抗告人らは、主文同旨の裁判を求め、抗告理由として別紙のとおり主張する。

そこで考えるに、原審判は、本件においては遺留分減殺請求の目的となつた遺贈物件以外に遺産がなく、結局抗告人らの主張する遺留分減殺請求の成否および範囲(額)の確定と引渡のみが争いの対象であり、かかる場合、右紛争は訴訟事項で家庭裁判所の審判権に属さないから、本件について審判することができないとして、申立を却下したものである。

しかし、本件申立は、遺留分減殺請求の成否およびその範囲(減殺額)の終局的確定を求めるものではなく、抗告人らが遺留分減殺請求権を行使した結果、原審判添付目録記載の不動産が相続財産に帰属したものとし、相手方をも含めた相続人の間での遺産分割を求めるというのである。そして、民法九〇七条二項、家事審判法九条一項、乙類一〇号によれば、遺産分割について相続人間に協議が調わない場合には専ら家庭裁判所が審判によつてこれを行なうものと定められているのであるから、家庭裁判所は自ら遺産の範囲を確定して分割の審判をなすべき責務があるものというべきである。遺留分に基づく減殺請求の効力等に争いがある場合に、家庭裁判所がその効力を終局的に確定する裁判をする権限を有しないとの理由で、遺産分割の審判を拒みうるものではなく、右争いについてすでに民事訴訟が係属している場合にあつても、これとは別個に遺留分減殺請求の効力等について独自の判断を行ない、分割すべき遺産の範囲を確定したうえ分割の審判をなすべきものと解するのが相当である。このことは遺留分減殺請求の目的となつた遺贈物件以外に遺産がない場合においても別異に解すべき理由はない。

よつて、本件申立につき、これを却下した原審判は不当であるから、これを取消したうえ本件を原裁判所に差戻すこととする。
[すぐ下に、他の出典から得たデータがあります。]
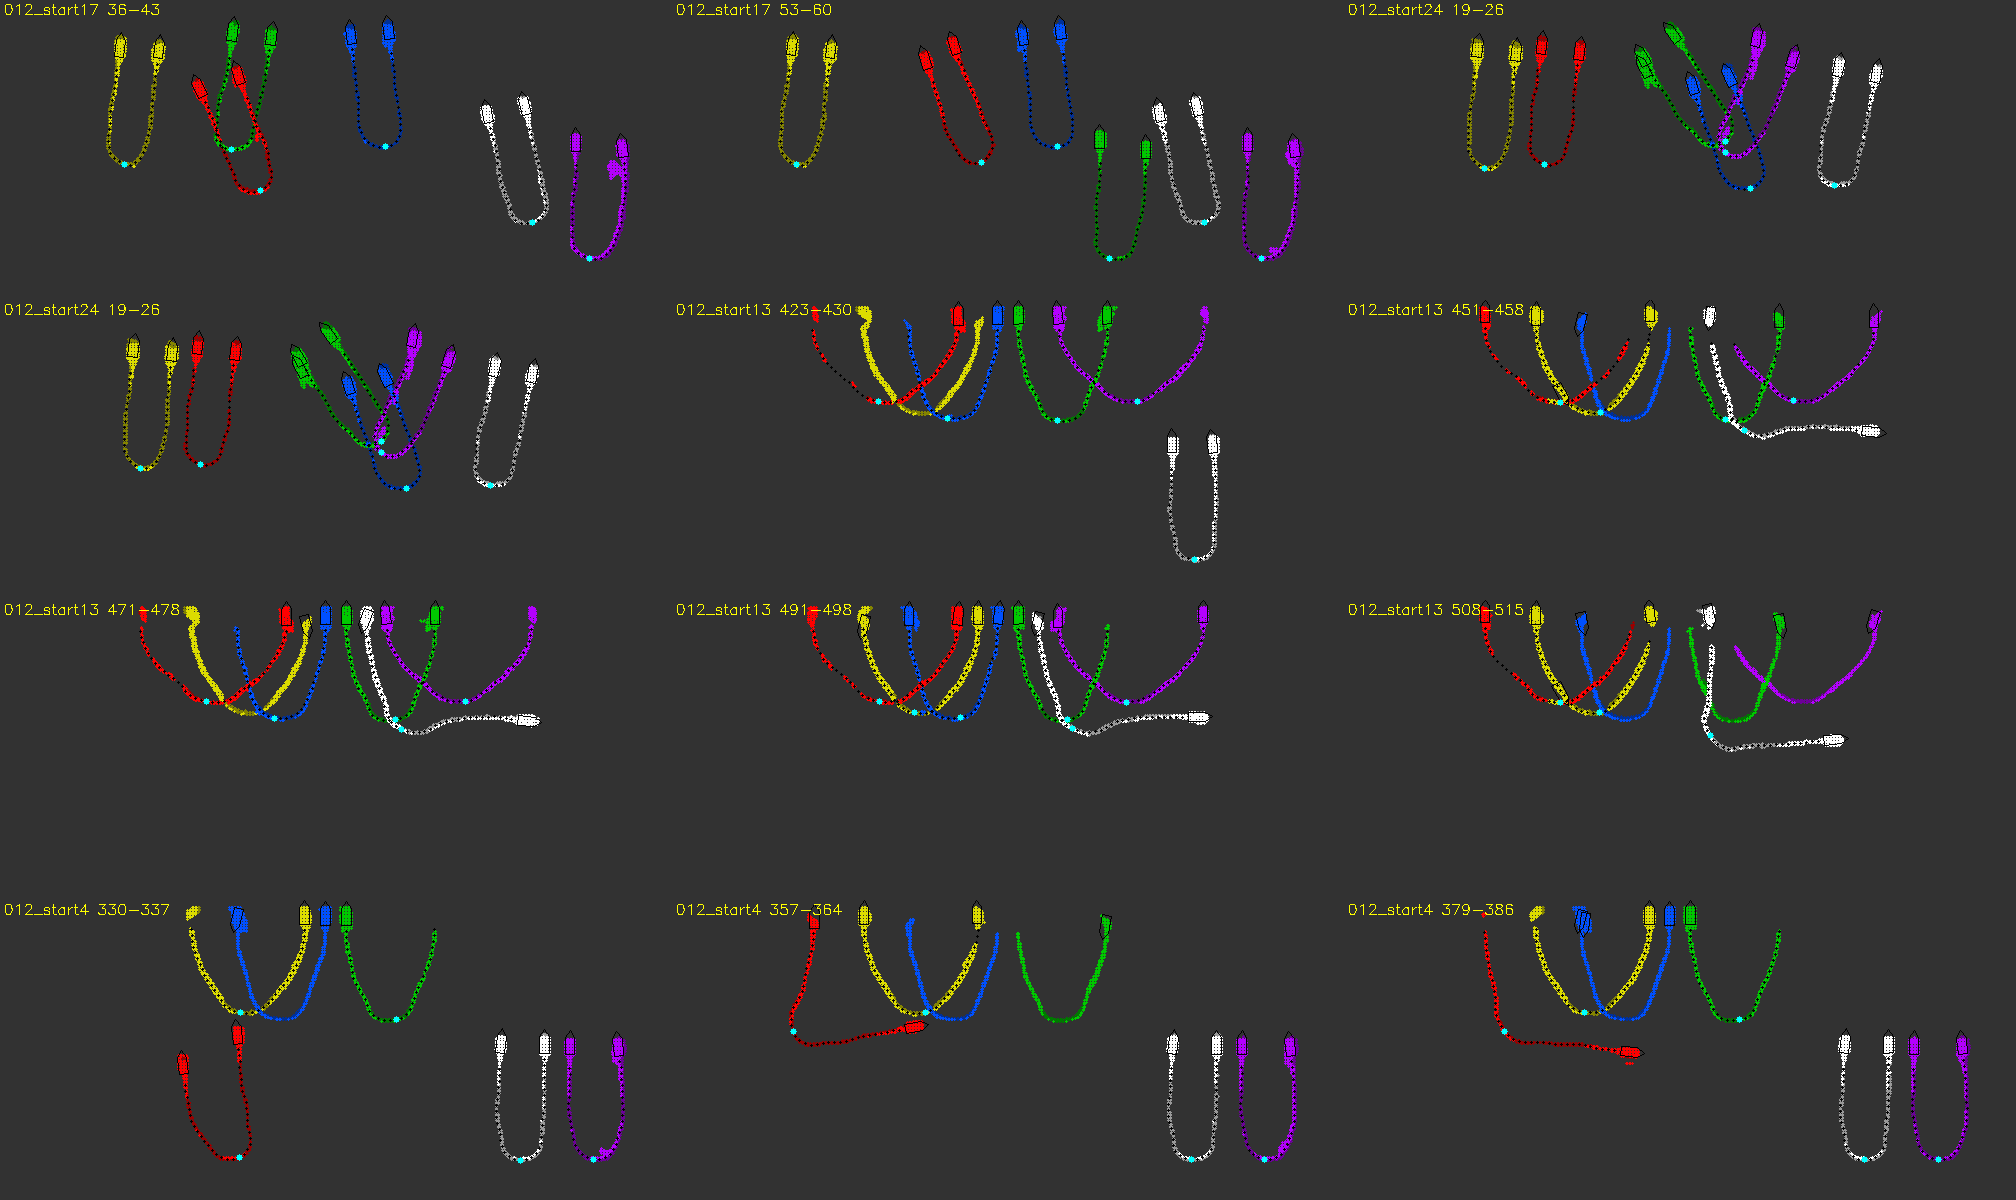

(裁判長裁判官 前田覚郎 裁判官 黒川正昭 金田育三)

参考 原審(神戸家裁 昭四三・六・一〇審判)

申立人 大沢清一(仮名) 外三名

相手方 大沢照夫(仮名)

被相続人亡 大沢光夫(仮名)

主文

申立人らの申立を却下する。

理由

申立人らは「被相続人(亡)大沢光夫の遺産である別紙目録記載の土地の分割を求める」旨申し立て、申立の実情として

一、「被相続人大沢光夫は昭和三二年一二月七日死亡し、別紙目録記載の土地がその遺産である。相続人は、二女の申立人畑野道子、三女の申立人松永宏子、四男の相手方大沢照夫と長男(亡)大沢洋の代襲者である申立人大沢清一、同大沢治夫の計五名で、相続分は申立人畑野道子、同松永宏子および相手方大沢照夫が各四分の一宛、申立人大沢清一、同大沢治夫が各八分の一宛である。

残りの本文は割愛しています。